GORNJI MILANOVAC, March 30, 2007 (Beta) - Gornji Milanovac authorities say a local newspaper article discriminates against a state officer on religious and ethnic grounds.

The article in question virtually reads as follows: “A Wahhabi has been seen in the municipality building. He hasn’t been seen only once, rather on a daily basis. He comes to work as everybody else does, the security stands still as he passes by."

"However, he is not a municipal employee, nor does he come from a party or as a citizen. Yet, he does his work there.  Everything around him is green. He carries a laptop, and when he plugs it in, green letters appear on the screen…”

The text, entitled “A Wahhabi”, and subtitled “Uncensored” written by Branka Vuković, was published in Friday’s issue of Takovske Novine.

The article is dedicated to the upcoming religious holiday marking the 192nd anniversary of the start of the Second Serbian Uprising that won the nation independence from the Ottoman Turks.

The article triggered fierce reactions, a state budgetary inspector, currently on a month-long inspection in Gornji Milanovac, happens to be a Muslim.

The municipal council and the mayor issued a joint statement to condemn the article and criticize the author and editor.

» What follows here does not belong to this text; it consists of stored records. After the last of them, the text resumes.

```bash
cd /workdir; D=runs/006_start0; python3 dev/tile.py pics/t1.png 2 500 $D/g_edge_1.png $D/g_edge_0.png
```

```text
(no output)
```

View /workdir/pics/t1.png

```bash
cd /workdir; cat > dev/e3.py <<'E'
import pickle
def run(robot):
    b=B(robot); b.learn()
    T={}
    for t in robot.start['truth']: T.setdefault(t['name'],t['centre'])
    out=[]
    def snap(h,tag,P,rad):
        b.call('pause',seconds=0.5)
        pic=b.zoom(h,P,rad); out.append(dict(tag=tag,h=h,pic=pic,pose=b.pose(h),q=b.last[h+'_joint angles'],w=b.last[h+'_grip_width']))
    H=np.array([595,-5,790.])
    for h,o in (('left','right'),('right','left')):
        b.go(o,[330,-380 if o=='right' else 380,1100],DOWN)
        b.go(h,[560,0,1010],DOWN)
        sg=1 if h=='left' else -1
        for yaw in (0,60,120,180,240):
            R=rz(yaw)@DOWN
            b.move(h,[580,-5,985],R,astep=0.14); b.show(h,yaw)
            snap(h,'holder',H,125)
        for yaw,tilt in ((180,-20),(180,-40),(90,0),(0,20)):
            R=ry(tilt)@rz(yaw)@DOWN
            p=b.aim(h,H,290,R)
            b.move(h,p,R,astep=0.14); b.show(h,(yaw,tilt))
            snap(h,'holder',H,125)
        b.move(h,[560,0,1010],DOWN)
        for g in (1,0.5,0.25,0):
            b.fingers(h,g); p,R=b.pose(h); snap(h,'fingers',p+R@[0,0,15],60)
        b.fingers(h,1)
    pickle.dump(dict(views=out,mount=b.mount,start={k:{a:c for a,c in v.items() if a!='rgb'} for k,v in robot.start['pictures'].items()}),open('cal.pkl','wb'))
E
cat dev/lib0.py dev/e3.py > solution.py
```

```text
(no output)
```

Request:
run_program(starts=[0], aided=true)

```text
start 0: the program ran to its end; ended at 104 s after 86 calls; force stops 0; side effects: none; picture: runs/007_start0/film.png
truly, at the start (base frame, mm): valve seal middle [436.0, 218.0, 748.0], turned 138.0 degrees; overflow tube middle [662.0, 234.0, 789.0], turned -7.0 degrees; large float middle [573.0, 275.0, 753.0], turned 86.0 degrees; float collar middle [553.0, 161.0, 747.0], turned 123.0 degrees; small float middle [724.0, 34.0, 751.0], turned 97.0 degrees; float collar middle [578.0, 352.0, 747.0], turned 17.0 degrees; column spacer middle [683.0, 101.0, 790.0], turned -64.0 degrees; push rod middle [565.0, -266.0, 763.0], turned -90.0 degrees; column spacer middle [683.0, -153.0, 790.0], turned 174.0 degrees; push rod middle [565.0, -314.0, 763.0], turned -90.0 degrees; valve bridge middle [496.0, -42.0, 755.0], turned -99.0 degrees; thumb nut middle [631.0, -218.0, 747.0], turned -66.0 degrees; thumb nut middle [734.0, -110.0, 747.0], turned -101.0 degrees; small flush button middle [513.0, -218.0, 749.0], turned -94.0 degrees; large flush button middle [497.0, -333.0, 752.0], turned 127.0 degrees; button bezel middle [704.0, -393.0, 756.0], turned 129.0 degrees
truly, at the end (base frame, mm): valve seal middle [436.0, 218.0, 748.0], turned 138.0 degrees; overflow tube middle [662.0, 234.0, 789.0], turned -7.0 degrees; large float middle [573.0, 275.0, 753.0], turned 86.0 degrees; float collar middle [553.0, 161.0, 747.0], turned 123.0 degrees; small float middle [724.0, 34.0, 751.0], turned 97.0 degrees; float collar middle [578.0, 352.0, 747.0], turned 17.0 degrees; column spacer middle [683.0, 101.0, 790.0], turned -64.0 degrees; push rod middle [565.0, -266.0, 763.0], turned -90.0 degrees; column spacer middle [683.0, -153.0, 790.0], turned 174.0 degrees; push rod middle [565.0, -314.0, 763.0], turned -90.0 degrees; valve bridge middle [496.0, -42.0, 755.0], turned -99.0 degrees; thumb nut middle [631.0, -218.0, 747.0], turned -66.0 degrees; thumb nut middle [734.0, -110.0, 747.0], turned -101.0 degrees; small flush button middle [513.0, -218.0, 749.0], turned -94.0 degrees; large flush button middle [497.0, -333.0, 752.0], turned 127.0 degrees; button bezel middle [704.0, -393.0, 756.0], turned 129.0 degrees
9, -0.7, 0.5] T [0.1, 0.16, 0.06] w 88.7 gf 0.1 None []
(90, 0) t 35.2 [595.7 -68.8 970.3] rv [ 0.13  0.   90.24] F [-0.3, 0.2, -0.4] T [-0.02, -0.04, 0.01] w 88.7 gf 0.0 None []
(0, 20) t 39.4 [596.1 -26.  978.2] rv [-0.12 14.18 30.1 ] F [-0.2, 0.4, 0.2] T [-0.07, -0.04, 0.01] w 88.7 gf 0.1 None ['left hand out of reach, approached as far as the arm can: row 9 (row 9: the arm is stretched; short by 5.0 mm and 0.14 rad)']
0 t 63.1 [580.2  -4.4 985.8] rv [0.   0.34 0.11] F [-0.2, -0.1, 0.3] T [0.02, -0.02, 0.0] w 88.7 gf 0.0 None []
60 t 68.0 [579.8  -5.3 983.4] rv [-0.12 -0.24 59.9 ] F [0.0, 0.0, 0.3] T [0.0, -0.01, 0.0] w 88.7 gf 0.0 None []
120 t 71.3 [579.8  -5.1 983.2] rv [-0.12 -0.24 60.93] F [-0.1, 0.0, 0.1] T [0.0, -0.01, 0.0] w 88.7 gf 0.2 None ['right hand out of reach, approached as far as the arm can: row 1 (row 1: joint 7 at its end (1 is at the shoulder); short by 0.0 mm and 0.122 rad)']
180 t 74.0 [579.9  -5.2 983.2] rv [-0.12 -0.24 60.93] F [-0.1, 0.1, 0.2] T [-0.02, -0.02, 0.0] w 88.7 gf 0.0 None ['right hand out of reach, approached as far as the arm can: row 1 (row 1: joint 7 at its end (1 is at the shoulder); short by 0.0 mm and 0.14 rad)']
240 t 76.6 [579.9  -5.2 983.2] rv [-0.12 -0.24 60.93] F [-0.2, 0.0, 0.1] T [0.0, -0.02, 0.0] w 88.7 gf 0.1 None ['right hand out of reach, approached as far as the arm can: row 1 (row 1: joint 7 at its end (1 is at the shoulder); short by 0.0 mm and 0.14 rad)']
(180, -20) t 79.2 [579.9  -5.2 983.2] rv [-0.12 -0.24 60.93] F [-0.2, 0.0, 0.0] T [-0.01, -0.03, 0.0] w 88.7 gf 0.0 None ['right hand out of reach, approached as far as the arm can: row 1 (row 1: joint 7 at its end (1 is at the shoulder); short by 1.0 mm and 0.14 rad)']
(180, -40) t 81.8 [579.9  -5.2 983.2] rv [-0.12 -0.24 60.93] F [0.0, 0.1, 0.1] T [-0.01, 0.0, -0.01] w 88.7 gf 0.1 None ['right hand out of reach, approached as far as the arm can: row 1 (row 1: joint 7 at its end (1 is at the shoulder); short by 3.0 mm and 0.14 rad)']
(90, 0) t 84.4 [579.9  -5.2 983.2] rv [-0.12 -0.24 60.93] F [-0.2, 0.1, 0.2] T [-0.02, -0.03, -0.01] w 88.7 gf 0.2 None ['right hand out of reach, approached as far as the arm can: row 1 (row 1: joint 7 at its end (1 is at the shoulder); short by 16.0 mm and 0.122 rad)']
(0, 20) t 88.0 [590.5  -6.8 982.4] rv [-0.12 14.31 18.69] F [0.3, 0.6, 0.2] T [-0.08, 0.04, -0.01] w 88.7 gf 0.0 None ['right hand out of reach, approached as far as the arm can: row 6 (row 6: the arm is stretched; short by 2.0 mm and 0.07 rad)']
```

“It is absolutely primitive and vulgar to make insulting remarks against a state inspector and stir up ethnic, racial and religious hatred and intolerance,” the statement read.
 
Local branch of the Socialist Party of Serbia (SPS) lashed out at the text which “discriminated against a state inspector on grounds of religion.”

Text’s author Branka Vuković told Beta agency she rejected all accusations, saying that “arbitrary interpretation of the text and its supposed insinuations came from the municipal authorities’ vivid imagination.”

Dragoljub Petković, the editor of the newspaper said the controversy constituted for yet another attack on free journalism, pressuring against the author.

The state budget inspector who was allegedly portrayed in the text refused to comment on the subject or have his name mentioned, saying he was only “doing his job.”